Probably, although by then you could get op amps and flip-flops as ICs. A 555 timer is two comparators, a flip-flop, an inverter, and a power transistor. If you have those building blocks, you can make one easily.


What a great project Idea! I have often looked at the internal schematic of the 555 and wondered if it could be made with discrete components - now I know that it is possible :-)


If you want something in kit form, I’m a big fan of this: https://shop.evilmadscientist.com/productsmenu/652

It’s a beautiful representation of a 555 timer in discrete component form - and functional too.

The 555 timer itself is a pretty simple IC since it’s just a few dozen transistors and resistors at its core.


For those in the UK, the kit is also available through Pimoroni - https://shop.pimoroni.com/products/the-three-fives-kit-a-dis...


Evil Mad Scientist 555 timer kit is a beauty! Very sweet kit, and it looks wonderful.


I build something out of a 555 just the other day!

https://twitter.com/njcw/status/1467522736000053256

Its the primary (20kV) for a tesla coil. The 555 toggles a power MOSFET which drives the primary of a car ignition coil making a nice crackly 20 kV spark.

The 555 was my first introduction to electronics. I still have the 555 book my dad gave me back in the 80s!


Feel free to double check my math, but a modern M1 CPU with its ~16 billion transistors would be about 380 million times bigger (imagine a square ~1.7 miles on a side)


It would take an electric signal about 40ns to travel from the center to one corner and back, and a signal certainly needs to do more than that in a clock cycle, so the physical limit on its operational frequency would be well below 25 kHz. If you want comparable computing power to a regular M1, you'd need to build a tower of them at least 100,000 high. On the plus side, you could build a city on the stack and no one would need heating in the winter. The cluster should be powerful enough to coordinate the traffic lights. Synergy!


> The cluster should be powerful enough to coordinate the traffic lights.

This probably says more about how bloaty modern software development is, than the capabilities of your hypothetical macro-M1. You wouldn't need a cluster. Just one should do. The entire traffic light system of San Francisco ran on a few PDP-8 controllers, once. About as fast as the macro M1 at 25 kHz. (Even at 25 kHz, with parallel execution, it'd still be completing hundreds of thousands of 64-bit-data instructions per second, running circles around something like the original IBM PC or even the early Macintosh.)
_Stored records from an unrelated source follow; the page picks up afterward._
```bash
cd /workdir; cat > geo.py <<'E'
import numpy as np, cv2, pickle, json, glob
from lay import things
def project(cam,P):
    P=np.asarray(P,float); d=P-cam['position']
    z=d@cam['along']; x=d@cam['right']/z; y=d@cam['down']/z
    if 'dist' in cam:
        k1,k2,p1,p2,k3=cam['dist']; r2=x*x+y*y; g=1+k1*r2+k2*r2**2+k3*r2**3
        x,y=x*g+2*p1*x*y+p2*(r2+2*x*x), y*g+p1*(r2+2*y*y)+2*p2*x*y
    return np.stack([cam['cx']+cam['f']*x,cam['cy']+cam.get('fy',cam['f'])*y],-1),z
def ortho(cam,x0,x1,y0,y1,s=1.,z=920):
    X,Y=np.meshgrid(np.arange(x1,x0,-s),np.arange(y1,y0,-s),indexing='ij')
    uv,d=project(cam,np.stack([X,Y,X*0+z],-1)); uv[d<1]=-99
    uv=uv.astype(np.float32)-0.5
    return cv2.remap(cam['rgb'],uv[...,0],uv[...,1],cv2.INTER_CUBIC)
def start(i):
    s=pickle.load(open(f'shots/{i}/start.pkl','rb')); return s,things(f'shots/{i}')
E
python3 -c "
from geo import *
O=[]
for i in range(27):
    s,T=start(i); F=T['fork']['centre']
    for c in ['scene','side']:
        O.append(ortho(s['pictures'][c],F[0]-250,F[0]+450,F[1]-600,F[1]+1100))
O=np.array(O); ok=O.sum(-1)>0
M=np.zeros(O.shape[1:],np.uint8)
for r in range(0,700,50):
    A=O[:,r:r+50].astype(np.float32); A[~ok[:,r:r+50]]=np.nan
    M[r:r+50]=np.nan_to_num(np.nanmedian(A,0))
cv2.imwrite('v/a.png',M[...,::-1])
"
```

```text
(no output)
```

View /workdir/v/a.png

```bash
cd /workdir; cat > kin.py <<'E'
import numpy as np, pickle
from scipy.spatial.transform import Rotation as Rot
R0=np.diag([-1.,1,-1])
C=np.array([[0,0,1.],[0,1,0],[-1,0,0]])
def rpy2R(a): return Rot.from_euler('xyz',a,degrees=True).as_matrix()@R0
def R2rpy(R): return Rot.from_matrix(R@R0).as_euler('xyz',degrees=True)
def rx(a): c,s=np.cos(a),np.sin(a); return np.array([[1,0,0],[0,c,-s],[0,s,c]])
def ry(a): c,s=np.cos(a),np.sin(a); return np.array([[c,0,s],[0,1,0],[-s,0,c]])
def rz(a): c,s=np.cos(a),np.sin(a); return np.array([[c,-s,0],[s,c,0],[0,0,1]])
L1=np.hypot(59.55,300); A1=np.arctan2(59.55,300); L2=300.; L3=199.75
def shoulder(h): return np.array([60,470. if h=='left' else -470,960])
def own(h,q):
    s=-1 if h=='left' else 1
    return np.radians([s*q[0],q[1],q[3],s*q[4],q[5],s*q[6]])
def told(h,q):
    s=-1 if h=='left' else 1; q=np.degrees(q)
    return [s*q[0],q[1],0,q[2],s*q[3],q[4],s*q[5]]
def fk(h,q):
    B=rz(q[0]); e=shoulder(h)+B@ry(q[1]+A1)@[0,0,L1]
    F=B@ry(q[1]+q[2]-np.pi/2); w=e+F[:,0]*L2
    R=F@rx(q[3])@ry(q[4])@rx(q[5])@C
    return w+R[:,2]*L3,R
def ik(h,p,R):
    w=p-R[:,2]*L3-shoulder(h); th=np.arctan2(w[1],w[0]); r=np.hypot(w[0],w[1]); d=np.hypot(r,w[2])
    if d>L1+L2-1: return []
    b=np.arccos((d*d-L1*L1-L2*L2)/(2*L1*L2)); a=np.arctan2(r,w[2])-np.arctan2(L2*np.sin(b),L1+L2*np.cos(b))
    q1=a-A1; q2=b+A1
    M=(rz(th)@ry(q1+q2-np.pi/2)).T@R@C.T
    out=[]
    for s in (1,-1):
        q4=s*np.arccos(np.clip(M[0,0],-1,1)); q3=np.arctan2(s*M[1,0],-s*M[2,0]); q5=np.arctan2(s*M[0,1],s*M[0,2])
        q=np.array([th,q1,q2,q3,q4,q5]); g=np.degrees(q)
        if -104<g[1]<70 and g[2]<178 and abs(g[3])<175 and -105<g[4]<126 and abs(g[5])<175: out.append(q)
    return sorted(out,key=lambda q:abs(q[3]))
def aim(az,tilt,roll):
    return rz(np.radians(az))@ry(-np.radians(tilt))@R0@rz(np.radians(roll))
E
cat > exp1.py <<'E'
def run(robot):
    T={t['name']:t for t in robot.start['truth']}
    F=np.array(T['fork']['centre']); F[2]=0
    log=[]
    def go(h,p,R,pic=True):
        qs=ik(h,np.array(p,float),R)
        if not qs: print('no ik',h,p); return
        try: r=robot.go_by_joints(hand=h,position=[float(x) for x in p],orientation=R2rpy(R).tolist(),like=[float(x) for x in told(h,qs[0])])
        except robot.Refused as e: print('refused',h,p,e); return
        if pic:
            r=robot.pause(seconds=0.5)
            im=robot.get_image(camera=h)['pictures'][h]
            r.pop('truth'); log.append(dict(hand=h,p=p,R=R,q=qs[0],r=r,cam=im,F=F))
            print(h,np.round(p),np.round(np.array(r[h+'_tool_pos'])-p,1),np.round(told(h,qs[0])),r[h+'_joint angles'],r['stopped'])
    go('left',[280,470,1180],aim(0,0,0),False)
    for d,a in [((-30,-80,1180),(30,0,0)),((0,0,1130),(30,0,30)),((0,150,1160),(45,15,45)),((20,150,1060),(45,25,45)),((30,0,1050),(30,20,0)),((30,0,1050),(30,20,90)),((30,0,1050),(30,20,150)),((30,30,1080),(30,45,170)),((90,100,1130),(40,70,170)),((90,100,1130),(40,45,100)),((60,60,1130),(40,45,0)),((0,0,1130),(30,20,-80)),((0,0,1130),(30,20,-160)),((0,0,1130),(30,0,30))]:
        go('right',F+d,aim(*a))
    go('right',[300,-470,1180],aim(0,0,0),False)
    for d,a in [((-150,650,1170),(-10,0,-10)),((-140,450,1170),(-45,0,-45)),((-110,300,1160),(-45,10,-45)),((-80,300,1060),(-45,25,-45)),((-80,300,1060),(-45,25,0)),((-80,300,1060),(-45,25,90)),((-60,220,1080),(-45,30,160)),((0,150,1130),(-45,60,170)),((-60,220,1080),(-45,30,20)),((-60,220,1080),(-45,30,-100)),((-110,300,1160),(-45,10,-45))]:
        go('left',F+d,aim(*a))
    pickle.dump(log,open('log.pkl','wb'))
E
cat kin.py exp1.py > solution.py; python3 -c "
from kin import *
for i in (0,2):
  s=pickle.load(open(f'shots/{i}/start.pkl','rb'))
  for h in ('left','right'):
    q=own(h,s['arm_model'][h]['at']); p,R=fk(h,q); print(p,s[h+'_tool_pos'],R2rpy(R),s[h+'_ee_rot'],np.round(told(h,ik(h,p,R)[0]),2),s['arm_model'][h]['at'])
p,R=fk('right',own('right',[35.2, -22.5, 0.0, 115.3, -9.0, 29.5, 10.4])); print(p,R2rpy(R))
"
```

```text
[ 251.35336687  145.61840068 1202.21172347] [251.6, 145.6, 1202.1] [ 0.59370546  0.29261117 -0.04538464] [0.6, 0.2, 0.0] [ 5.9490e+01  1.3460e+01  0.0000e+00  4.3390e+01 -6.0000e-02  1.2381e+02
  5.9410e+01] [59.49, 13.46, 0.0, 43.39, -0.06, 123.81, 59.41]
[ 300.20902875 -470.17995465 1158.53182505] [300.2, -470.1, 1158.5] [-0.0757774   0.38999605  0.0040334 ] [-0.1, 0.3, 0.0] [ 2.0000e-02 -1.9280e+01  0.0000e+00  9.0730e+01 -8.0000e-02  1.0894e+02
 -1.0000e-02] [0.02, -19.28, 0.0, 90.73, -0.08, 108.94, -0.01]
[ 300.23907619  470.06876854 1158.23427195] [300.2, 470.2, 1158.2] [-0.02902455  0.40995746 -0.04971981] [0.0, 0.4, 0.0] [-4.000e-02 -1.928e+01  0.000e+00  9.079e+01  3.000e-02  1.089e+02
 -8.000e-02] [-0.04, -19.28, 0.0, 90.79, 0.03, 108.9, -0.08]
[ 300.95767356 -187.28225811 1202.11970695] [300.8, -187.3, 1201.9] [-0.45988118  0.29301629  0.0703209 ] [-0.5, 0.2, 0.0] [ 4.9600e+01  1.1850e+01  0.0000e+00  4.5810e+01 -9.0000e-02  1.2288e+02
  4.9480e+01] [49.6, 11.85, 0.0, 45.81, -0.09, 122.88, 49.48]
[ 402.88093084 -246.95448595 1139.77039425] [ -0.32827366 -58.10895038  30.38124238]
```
With hardware so cheap and software stacks so deep these days, we often grossly overestimate the number of cycles really necessary to complete a task.


Well I assumed it would be an electron app because getting it done with a shedload of giant 555 timers wouldn't be as funny :)


40ns = 25MHz.


Oops. It's 40ms!


That's 25Hz, isn't it? Better stay of the eggnog until Christmas Day.


And the history of the 555: https://en.wikipedia.org/wiki/555_timer_IC


there's a youtube channel where the guy build a 555 out of vacuum tube:

https://youtu.be/bjAlzA4Cyys

he also made a working 1 bit processor the same way:

https://youtu.be/q9oB-6963DU


Interview of the 555 creator, which I find fascinating:

https://www.youtube.com/watch?v=j3vpu67uu28


Direct video link: https://www.youtube.com/watch?v=GDjzL_fKQDE

edited out my comment.


You really think hackaday is blogspam? The youtube poster likely posted the article at hackaday. Every embedded guy I know loves this site.


I stand corrected.


I think Hackaday deserves better than being called blogspam.